Monday, 15 August
The Department of Agriculture, Land Reform and Rural Development says it has struck a deal with the European Union, which means that South African citrus exports, stuck at EU harbours, are being processed again.
They have been stuck at European ports after new EU import regulations were suddenly imposed in July.
The new requirements are aimed at tackling the potential spread of the false codling moth, which is native to sub-Saharan Africa.
This requires South African farmers to keep fruit at extremely cold temperatures of two degrees Celsius or lower for 25 days, AFP reports.
The measures came into force in July as ships were already at sea carrying hundreds of containers full of South African fruit to Europe, resulting in them being held up on arrival.
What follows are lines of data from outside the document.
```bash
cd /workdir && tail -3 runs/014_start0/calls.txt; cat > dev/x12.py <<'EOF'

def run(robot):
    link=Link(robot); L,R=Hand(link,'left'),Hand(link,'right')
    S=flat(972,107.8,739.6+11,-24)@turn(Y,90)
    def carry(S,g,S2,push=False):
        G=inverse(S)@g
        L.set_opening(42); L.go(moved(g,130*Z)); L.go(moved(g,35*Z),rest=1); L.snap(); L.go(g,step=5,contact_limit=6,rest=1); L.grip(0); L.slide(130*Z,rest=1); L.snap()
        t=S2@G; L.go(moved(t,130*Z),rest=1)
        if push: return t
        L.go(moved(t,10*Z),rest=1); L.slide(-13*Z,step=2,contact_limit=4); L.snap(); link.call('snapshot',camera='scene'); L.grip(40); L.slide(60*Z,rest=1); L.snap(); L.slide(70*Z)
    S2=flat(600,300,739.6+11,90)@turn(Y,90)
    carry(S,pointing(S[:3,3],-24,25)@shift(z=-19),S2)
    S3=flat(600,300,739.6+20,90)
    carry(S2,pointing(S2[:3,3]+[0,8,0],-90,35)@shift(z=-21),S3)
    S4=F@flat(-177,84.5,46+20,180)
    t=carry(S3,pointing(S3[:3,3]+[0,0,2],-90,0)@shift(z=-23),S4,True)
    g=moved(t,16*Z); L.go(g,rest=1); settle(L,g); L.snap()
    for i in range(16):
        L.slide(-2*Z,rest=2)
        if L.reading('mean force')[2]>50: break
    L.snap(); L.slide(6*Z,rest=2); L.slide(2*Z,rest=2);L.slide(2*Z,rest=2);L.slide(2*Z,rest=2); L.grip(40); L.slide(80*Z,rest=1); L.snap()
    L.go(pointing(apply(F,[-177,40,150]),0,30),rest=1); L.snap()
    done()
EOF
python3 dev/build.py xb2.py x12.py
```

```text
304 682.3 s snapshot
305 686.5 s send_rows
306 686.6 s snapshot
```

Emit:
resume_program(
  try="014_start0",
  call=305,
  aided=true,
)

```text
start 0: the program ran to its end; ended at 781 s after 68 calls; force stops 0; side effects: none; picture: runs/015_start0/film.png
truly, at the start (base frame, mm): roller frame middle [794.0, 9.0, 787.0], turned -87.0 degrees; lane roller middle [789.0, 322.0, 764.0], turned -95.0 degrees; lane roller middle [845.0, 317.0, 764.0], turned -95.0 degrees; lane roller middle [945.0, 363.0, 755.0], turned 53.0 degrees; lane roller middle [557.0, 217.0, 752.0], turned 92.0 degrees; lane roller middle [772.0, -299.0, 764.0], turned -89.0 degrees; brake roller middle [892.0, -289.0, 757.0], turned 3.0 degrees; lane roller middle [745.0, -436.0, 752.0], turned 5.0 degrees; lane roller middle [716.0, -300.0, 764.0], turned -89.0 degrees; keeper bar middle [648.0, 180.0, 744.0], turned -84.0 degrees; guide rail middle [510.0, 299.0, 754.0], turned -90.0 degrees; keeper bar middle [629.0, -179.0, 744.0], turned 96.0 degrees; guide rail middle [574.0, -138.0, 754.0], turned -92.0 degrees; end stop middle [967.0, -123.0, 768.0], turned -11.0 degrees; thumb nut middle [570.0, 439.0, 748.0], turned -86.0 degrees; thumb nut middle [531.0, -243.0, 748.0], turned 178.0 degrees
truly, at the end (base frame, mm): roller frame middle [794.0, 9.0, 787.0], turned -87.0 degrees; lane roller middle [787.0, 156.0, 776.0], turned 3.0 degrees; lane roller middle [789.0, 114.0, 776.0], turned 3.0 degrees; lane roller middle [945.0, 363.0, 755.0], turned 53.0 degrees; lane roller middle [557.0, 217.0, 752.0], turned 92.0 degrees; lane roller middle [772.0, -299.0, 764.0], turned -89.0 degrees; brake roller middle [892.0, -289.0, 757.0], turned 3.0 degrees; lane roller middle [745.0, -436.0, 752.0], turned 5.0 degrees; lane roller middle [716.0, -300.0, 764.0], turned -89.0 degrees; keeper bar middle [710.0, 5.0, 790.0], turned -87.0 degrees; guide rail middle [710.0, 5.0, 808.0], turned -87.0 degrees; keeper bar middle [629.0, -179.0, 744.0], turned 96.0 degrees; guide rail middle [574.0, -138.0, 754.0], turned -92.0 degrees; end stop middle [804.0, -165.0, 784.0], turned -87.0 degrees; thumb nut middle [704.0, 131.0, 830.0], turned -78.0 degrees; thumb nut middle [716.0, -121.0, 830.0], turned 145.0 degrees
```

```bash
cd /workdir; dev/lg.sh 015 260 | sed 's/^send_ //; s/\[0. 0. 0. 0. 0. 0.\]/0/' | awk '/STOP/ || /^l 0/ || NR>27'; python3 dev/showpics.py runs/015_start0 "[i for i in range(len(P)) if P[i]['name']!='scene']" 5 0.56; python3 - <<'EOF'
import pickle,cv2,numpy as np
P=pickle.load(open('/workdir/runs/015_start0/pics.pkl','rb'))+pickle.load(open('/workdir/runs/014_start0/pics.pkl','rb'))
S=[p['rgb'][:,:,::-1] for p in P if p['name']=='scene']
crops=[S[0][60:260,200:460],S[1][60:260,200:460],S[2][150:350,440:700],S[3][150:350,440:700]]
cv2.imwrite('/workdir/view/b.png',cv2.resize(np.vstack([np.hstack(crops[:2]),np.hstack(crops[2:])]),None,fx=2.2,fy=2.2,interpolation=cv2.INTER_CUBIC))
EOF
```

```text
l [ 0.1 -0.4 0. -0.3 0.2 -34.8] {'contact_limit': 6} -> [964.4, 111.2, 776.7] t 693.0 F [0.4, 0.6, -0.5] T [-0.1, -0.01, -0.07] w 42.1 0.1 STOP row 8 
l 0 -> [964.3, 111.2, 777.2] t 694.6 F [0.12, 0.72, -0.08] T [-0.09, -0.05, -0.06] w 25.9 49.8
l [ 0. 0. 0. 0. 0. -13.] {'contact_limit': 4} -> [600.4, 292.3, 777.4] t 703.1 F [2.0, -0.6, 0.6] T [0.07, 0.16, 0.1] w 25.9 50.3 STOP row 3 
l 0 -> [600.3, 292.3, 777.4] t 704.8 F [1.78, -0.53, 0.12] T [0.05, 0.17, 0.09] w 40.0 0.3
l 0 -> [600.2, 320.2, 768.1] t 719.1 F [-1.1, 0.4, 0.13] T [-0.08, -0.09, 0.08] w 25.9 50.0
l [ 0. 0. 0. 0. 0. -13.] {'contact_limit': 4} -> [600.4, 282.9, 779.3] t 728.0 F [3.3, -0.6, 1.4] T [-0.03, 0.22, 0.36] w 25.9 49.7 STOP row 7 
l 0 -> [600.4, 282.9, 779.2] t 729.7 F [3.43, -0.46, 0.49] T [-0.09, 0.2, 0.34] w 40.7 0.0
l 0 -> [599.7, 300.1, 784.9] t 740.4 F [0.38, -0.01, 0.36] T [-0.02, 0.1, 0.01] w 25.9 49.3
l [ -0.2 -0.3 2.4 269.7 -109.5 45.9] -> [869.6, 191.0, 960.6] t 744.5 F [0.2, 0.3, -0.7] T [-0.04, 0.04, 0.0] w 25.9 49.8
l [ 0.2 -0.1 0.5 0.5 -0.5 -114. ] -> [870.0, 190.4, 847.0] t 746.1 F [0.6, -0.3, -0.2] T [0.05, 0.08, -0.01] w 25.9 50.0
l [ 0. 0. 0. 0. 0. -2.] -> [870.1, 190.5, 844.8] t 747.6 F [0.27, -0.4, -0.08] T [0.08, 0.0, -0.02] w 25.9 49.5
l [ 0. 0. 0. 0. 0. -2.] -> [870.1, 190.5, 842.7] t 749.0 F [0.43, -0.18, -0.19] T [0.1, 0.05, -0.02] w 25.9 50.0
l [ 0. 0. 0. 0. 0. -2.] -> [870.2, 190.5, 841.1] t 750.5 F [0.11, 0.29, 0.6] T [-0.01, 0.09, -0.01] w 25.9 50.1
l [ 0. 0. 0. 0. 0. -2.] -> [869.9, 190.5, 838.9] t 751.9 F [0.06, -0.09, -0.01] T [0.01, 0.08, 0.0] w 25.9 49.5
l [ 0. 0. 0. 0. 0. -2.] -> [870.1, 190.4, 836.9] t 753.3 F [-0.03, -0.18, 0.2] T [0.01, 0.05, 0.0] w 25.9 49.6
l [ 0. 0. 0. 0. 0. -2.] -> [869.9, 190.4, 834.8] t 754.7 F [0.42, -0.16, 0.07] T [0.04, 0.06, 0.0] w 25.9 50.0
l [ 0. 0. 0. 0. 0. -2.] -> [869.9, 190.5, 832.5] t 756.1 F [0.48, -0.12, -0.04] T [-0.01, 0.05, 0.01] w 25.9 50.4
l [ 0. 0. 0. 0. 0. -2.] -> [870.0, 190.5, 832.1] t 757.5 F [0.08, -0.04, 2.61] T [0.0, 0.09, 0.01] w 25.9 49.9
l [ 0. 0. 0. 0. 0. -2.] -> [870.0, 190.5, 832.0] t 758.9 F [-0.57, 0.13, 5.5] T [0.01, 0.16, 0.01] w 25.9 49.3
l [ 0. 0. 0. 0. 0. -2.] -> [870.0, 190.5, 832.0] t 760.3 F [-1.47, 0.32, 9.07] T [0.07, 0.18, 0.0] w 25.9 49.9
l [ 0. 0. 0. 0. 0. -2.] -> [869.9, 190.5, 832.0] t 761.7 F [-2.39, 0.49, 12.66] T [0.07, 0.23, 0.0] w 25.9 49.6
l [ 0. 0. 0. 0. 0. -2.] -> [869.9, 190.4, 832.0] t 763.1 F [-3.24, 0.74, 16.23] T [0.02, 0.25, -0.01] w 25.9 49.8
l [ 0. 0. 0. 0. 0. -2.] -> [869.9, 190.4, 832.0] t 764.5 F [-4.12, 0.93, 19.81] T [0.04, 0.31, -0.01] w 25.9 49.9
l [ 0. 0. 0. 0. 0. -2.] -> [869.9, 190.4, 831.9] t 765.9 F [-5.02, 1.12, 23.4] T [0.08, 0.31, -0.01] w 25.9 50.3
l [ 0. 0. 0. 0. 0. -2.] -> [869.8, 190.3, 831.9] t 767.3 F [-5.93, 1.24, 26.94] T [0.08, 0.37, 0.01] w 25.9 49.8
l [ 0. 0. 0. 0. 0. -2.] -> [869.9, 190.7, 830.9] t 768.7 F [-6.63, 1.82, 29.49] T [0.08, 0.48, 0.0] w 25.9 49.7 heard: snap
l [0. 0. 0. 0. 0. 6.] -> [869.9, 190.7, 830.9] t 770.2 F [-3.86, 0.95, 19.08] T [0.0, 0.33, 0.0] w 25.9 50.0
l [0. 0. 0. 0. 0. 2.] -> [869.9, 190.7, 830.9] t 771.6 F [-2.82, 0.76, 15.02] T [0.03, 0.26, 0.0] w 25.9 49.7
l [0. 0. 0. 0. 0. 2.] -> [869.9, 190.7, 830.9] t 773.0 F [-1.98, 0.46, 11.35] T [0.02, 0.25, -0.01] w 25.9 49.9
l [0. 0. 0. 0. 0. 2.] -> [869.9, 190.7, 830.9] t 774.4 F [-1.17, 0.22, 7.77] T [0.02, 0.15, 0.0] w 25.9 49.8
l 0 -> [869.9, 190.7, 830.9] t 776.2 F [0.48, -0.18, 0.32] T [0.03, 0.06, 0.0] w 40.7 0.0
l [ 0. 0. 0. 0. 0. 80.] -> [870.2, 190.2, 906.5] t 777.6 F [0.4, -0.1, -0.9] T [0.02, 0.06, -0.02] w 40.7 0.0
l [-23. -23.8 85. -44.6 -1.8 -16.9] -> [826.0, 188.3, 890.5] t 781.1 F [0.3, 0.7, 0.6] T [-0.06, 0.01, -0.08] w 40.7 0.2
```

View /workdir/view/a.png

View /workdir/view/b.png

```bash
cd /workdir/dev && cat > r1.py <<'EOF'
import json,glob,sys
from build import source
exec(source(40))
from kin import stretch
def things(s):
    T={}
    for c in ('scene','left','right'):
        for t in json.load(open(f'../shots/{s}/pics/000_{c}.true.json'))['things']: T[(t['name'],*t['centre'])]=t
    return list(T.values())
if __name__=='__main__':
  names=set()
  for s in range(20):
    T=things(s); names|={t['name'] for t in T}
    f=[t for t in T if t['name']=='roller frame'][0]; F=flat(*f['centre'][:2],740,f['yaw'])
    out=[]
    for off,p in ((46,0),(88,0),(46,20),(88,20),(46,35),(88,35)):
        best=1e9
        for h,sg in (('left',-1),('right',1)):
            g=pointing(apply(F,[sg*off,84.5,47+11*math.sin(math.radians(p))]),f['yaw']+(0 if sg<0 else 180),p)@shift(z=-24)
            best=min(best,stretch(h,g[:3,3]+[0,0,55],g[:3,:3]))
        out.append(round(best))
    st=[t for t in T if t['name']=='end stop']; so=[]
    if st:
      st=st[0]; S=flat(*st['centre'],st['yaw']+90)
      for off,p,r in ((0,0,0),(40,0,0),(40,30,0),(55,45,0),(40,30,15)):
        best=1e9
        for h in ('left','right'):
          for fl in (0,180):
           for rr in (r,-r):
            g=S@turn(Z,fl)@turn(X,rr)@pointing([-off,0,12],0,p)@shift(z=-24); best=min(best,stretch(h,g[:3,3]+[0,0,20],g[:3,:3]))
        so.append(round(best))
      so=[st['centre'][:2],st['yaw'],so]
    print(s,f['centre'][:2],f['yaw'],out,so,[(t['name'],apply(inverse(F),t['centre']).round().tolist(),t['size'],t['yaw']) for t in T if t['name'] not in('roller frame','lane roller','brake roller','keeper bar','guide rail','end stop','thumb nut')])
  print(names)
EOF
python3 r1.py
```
The Citrus Growers Association of SA has claimed the new measures were unnecessary as the country already has its own, more targeted way of preventing infestation.
“We had a fruitful meeting with the EU last Friday. We have managed to negotiate a settlement, which will see clearing all containers stuck in EU ports. So far we have cleared more than 300 of the 509 containers stuck in the EU,” Reggie Ngcobo, spokesperson of the department, told Fin24 on Wednesday.
South Africa is the world’s second largest exporter of fresh citrus after Spain, and citrus exports worth nearly R654 million were stuck in containers in EU ports. The SA government recently filed a complaint with the World Trade Organisation (WTO) after the EU introduced new plant and health safety requirements that local orange farmers said threaten their survival.
Europe is the largest market for South Africa’s almost $2 billion citrus industry, accounting for 37% of all exports, according to the CGA. The CGA has confirmed that a new deal has been struck.